The company’s zero-emissions business unit, Accelera by Cummins, is teaming up with three other companies for what is estimated to be a $2-3 billion investment that Jennifer Rumsey said will create a “significant number of jobs.”
While the joint venture still requires regulatory approvals, Rumsey said the companies are looking to get ahead of what will be a big shift toward electric commercial vehicles.
“It’s a pretty significant investment in this new plant,” Rumsey said. “That allows us to share that investment and create cells that we believe will have scale as the transition begins to occur, and then each of us can take those cells and design and produce battery packs.”
Accelera will have an equal 30% share in the joint venture with Daimler Trucks North America in Oregon and Washington-based Paccar. The venture’s technology partner, EVE Energy in Ohio, will have a 10% share.

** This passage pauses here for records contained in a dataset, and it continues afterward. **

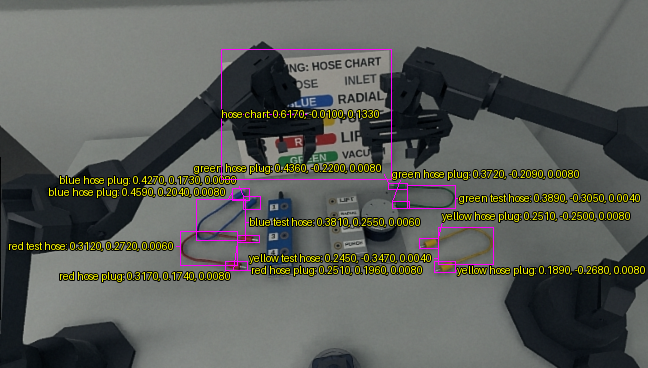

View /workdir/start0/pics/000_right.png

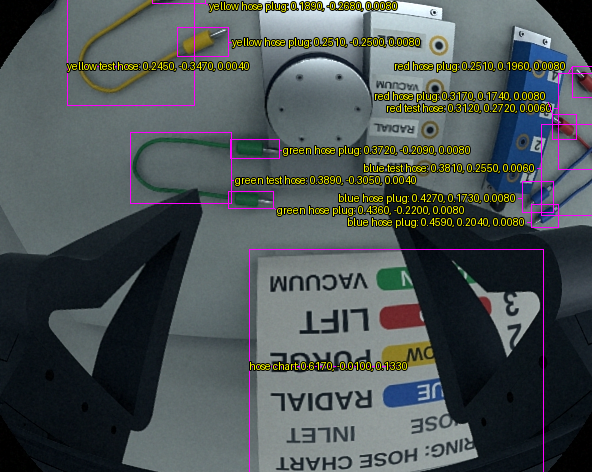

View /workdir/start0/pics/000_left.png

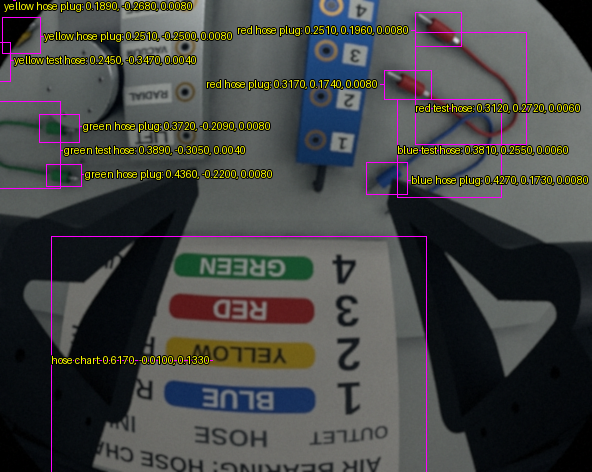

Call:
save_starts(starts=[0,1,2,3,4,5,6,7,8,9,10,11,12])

Rumsey said with the need to invest in a range of battery-related solutions, companies are looking at ways to partner with others and share in that investment.
She said the commercial vehicle market requires a sense of cost efficiency as well as life and durability requirements for battery cells. That’s why the joint venture plans to develop lithium-iron-phosphate, or LFP, batteries for commercial battery-electric trucks.

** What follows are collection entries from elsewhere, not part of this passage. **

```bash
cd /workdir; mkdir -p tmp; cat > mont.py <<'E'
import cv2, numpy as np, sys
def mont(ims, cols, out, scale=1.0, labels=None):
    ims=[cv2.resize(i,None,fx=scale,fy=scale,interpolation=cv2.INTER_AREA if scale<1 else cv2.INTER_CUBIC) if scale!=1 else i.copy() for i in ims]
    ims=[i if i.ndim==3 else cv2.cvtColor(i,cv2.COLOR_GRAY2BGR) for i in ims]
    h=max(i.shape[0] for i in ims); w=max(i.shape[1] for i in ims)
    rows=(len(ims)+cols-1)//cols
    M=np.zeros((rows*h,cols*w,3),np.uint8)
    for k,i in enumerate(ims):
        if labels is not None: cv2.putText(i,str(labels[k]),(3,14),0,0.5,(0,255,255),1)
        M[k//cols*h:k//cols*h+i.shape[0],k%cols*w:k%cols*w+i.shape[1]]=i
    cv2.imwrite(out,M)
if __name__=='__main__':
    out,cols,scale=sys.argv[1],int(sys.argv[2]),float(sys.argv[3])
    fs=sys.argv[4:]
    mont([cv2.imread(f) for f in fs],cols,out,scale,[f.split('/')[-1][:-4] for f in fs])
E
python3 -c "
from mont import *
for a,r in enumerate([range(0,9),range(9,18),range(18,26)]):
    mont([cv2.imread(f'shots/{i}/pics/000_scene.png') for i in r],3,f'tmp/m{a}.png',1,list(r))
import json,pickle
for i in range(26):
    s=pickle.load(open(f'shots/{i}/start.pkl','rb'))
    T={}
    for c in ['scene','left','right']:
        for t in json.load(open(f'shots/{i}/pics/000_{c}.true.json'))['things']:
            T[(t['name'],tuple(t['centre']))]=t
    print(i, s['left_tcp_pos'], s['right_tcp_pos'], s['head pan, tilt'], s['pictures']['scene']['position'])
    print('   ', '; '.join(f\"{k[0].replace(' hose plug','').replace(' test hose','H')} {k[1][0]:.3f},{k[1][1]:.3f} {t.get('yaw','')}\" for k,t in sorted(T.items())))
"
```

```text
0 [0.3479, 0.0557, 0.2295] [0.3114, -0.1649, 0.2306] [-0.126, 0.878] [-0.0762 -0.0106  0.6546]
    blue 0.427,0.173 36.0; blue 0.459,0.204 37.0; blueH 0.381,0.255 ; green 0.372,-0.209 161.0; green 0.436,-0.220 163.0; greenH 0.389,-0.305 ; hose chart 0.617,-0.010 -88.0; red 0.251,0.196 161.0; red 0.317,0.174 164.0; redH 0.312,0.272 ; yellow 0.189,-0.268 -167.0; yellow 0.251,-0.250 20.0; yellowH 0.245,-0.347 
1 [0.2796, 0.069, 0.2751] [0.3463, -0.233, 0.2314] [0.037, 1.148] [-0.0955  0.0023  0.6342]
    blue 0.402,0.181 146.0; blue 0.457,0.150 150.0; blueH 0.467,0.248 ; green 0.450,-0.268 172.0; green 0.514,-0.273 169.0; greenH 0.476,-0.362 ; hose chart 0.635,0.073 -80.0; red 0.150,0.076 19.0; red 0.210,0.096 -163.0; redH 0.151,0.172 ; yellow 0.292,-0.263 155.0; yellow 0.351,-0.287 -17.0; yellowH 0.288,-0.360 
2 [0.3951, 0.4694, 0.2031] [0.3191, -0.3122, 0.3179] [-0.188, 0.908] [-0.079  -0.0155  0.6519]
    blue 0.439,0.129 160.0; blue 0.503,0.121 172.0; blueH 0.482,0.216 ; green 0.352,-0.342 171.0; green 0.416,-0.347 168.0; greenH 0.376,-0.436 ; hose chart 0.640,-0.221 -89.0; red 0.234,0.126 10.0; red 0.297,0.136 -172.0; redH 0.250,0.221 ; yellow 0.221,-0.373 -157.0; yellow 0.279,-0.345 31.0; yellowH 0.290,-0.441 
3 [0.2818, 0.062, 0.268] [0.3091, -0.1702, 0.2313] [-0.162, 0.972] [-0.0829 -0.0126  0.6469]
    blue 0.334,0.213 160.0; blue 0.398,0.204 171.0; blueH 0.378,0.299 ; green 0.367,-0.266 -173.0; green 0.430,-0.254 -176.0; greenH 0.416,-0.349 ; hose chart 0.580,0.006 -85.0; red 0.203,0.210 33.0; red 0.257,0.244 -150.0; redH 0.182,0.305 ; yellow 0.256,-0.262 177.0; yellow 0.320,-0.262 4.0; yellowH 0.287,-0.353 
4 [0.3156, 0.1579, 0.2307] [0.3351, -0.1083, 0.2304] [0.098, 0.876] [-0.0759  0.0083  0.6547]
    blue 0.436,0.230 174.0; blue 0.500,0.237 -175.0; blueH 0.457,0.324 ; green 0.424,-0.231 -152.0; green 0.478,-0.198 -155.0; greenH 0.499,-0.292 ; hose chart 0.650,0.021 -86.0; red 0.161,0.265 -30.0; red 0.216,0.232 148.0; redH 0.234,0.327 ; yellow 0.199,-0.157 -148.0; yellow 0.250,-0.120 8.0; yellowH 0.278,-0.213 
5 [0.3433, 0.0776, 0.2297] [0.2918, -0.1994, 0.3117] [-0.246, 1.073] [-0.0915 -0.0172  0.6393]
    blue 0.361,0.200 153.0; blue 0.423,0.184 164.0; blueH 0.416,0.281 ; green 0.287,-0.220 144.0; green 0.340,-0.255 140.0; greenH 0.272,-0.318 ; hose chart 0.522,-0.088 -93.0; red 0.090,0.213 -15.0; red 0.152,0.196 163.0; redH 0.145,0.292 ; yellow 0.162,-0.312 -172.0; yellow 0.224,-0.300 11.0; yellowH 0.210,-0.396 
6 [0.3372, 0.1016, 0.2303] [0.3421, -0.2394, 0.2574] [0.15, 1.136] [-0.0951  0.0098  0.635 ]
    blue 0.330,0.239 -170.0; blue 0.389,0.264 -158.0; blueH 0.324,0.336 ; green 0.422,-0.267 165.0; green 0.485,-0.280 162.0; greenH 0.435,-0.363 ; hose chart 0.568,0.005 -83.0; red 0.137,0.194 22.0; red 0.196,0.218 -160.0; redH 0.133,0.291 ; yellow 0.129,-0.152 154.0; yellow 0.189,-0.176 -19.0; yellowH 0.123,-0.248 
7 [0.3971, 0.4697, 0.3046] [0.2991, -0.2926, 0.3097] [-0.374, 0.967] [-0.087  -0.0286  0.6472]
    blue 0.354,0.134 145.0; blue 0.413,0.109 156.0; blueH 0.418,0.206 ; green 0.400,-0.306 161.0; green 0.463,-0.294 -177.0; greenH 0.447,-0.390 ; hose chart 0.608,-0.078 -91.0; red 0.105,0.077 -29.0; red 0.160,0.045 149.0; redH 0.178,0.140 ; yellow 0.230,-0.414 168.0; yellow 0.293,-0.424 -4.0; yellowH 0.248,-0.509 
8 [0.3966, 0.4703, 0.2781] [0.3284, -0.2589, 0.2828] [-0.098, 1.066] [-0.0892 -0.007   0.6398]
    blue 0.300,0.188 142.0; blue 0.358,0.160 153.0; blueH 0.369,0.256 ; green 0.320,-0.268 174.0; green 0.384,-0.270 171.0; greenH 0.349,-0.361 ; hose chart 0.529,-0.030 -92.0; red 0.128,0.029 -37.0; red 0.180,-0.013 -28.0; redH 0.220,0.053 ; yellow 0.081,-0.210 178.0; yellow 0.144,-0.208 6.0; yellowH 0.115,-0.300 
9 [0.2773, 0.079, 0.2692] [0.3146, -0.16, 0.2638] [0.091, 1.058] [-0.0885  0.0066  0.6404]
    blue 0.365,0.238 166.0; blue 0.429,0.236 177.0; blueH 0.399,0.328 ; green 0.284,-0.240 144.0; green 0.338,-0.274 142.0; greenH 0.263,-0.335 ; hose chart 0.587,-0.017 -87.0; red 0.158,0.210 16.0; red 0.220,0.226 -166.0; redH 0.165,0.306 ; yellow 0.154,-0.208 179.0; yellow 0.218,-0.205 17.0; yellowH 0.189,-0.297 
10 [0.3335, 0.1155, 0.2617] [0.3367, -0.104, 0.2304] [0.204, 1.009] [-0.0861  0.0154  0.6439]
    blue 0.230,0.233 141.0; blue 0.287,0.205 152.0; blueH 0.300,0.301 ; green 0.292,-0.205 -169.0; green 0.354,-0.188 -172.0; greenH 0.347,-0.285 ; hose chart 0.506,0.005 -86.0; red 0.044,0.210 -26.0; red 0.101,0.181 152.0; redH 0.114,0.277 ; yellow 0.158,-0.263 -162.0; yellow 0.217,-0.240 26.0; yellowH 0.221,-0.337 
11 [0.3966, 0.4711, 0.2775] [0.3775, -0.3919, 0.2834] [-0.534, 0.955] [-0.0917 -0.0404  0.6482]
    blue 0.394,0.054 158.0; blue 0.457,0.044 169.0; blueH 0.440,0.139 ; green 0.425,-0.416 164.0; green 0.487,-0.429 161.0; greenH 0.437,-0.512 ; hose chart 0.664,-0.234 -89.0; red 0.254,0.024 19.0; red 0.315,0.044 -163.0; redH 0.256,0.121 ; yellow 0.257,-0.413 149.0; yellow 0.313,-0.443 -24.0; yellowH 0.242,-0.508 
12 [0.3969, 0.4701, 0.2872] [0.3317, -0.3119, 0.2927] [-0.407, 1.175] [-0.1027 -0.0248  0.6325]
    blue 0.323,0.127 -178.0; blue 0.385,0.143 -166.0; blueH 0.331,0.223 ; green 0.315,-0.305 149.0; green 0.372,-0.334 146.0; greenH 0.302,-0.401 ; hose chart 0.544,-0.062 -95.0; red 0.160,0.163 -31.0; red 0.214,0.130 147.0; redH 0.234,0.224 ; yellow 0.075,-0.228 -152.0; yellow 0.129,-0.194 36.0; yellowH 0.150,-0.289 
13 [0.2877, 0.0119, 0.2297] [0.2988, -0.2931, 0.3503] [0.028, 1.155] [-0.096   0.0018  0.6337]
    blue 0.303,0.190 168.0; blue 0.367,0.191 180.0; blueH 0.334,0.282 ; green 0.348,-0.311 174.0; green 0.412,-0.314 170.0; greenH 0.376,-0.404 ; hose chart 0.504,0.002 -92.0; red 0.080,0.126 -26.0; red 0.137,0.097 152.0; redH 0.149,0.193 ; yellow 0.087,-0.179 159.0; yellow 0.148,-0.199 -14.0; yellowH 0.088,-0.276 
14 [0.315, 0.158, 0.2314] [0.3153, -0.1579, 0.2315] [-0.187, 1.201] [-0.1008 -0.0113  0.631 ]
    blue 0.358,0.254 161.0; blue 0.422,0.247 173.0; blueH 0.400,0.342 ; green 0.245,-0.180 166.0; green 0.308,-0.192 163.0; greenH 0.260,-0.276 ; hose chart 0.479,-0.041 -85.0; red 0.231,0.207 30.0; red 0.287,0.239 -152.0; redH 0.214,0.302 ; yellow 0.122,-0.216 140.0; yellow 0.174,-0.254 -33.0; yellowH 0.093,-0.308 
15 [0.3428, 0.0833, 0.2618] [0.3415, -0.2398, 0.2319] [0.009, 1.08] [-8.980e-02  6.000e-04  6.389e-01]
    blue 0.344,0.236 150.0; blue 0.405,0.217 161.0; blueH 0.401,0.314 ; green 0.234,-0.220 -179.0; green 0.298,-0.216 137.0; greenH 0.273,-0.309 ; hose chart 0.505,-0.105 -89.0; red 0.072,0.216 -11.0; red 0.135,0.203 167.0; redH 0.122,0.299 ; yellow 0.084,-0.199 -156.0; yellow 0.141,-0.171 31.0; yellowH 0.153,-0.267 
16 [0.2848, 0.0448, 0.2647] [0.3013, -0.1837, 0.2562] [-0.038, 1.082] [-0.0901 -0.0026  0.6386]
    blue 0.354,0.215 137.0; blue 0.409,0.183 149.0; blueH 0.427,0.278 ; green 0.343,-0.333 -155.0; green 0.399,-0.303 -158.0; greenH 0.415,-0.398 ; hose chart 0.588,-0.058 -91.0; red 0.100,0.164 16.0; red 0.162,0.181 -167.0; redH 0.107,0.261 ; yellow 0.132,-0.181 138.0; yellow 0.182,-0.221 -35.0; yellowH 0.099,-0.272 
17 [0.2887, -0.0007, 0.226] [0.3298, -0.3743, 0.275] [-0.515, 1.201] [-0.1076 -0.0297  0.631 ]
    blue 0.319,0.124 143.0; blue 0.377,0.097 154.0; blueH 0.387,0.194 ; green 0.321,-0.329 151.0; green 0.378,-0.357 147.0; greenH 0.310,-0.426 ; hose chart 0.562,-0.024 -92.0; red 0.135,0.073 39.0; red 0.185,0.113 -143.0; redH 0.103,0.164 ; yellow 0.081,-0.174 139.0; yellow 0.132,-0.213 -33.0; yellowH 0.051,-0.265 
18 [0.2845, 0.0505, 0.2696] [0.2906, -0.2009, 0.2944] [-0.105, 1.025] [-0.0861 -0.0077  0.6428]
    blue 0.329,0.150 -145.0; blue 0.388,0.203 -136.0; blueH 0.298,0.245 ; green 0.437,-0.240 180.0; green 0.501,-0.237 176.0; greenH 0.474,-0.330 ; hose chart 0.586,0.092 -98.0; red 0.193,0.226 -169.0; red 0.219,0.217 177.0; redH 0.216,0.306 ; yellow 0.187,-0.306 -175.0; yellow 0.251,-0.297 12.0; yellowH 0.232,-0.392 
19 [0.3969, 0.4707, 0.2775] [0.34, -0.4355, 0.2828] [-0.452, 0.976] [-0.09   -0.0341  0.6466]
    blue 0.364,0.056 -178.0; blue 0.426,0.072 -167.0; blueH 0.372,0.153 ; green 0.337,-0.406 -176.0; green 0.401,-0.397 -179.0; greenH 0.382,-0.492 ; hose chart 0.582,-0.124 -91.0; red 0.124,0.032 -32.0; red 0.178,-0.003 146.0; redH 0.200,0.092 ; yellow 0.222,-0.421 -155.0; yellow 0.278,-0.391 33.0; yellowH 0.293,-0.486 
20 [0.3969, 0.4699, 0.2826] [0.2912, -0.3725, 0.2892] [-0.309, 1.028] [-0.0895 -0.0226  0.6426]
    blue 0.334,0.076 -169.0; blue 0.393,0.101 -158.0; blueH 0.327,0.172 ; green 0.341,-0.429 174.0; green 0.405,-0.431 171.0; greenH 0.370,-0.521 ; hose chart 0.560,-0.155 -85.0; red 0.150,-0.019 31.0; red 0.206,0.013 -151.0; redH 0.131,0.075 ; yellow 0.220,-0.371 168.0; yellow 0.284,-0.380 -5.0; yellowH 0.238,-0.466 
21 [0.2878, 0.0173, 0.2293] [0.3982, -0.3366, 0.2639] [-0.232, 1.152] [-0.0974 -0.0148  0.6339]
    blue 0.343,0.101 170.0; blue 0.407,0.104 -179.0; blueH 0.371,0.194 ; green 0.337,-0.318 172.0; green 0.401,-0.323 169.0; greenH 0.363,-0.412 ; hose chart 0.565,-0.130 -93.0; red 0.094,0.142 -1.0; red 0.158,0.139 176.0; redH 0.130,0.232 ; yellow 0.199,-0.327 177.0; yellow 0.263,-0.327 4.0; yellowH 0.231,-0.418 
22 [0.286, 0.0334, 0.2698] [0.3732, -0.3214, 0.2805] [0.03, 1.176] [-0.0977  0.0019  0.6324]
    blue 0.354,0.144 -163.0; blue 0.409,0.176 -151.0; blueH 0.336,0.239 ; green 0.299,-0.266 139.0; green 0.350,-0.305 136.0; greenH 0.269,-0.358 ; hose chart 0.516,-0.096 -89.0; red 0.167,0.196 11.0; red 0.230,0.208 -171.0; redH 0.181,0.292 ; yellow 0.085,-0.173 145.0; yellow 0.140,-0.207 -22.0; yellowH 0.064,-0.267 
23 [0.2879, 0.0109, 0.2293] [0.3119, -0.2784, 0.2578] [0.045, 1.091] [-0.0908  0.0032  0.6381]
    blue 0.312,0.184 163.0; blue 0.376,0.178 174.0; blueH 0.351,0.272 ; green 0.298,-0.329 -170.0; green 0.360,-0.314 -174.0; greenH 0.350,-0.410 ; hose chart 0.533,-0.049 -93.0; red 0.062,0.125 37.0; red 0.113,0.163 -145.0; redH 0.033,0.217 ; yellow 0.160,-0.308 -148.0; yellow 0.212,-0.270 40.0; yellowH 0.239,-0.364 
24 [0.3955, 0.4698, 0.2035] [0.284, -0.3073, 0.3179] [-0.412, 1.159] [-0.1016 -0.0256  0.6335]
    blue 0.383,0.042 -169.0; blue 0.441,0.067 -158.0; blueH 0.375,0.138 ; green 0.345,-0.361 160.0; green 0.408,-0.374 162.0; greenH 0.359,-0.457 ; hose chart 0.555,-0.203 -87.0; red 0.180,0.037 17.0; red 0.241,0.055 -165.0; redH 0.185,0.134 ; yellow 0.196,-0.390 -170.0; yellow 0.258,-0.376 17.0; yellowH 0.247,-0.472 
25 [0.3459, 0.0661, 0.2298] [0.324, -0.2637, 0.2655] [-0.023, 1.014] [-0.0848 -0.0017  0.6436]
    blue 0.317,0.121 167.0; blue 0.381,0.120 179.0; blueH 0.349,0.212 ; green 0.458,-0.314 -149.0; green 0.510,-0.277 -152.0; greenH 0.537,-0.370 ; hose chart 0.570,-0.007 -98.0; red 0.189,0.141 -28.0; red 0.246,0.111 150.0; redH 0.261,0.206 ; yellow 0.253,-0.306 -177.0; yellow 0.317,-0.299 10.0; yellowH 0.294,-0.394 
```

“We believe [these batteries] will have a cost advantage because of the chemistry that doesn’t rely on some of the harder-to-come-by metals as well as the design of the cell and how that integrates into the pack,” she said. “It’ll be lower cost and it has twice the life cycles of a NMC, which is another common chemistry that’s used in passenger cars.”
But will the new manufacturing plant be located in Indiana? Rumsey said the partners are in the final stages of evaluating several sites across the U.S. However, she added regardless of where the plant is built, it will support operations in Indiana.
“We are today at Accelera by Cummins, making battery packs in our plant here in Columbus, Indiana, and that business is going to grow over time,” she said. “For Cummins, it’s relatively small today, because these technologies are just starting to be adopted, [but] we’re projecting it’ll grow to $6-13 billion by 2030. And so there’s a lot of opportunities to grow, and these battery cells will play a role in creating jobs here in Indiana, for sure.”
The joint venture aims to begin production in 2027. When at full capacity, Rumsey said the plant will be able to produce 21 gigawatt hours of battery cells.